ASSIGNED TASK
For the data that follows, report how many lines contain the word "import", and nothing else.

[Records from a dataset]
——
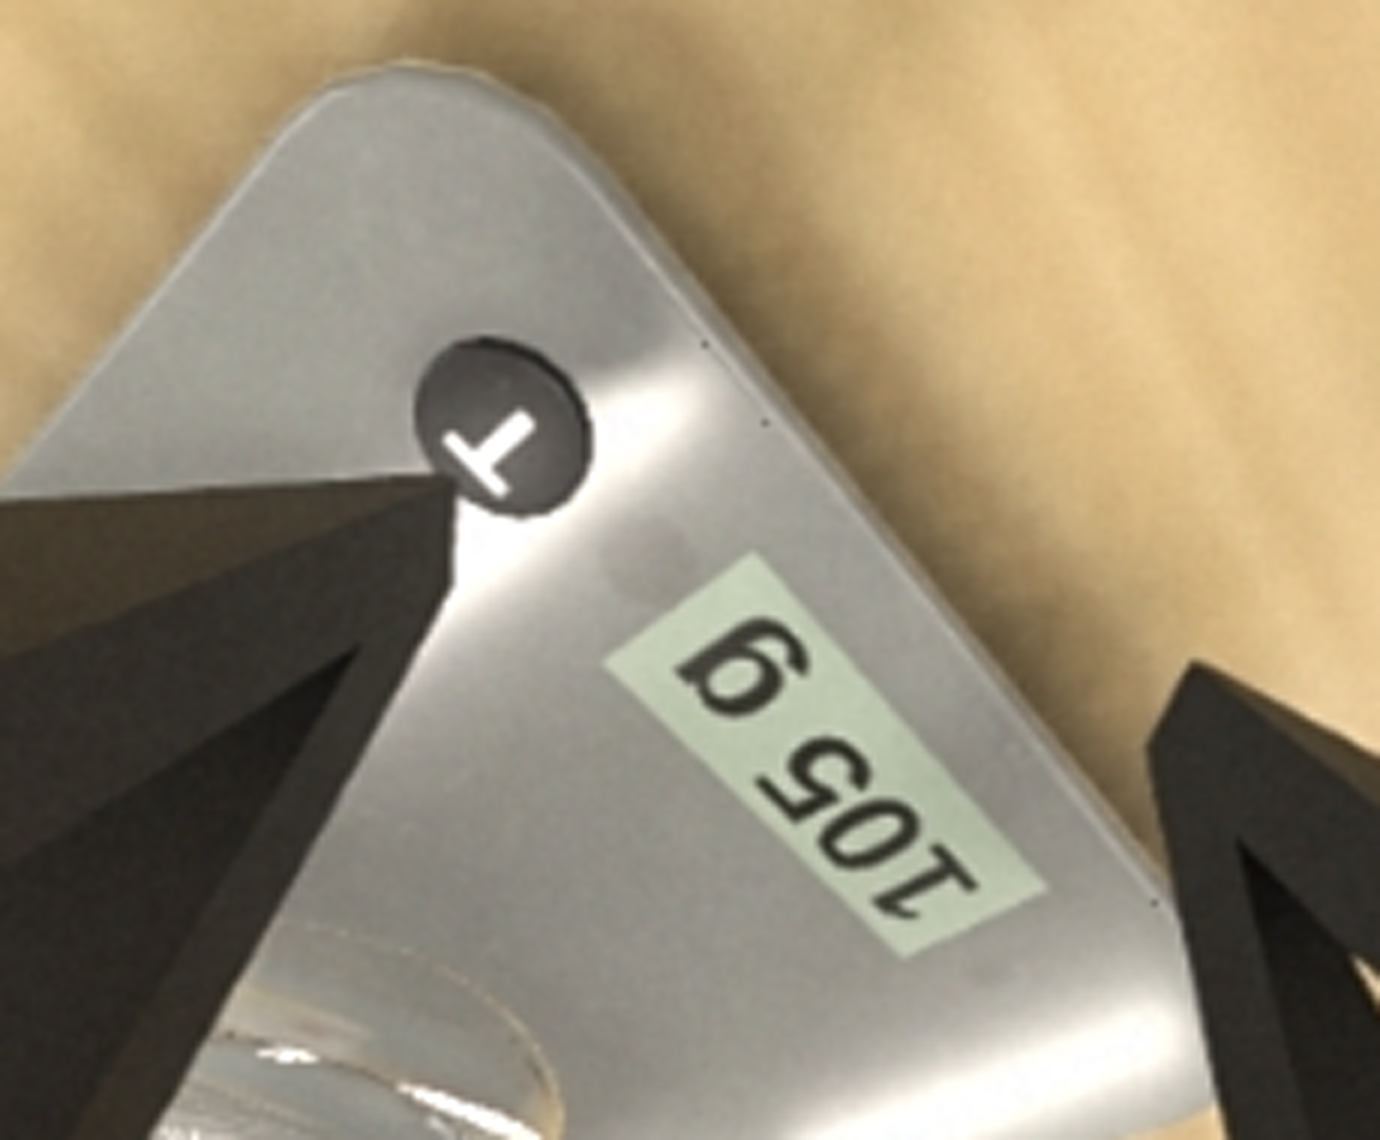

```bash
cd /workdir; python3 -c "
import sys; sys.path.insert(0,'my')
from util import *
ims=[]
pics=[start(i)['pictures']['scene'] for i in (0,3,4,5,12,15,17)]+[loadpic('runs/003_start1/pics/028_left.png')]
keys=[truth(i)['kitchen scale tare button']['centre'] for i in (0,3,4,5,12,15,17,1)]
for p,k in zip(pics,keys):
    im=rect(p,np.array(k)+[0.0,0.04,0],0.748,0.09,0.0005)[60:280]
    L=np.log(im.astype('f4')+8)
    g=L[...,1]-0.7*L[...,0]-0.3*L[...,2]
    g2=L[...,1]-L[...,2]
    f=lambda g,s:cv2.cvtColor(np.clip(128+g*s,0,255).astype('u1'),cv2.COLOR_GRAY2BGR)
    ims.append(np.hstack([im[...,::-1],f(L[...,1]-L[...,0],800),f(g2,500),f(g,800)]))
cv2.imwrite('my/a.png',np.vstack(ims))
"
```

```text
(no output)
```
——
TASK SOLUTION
2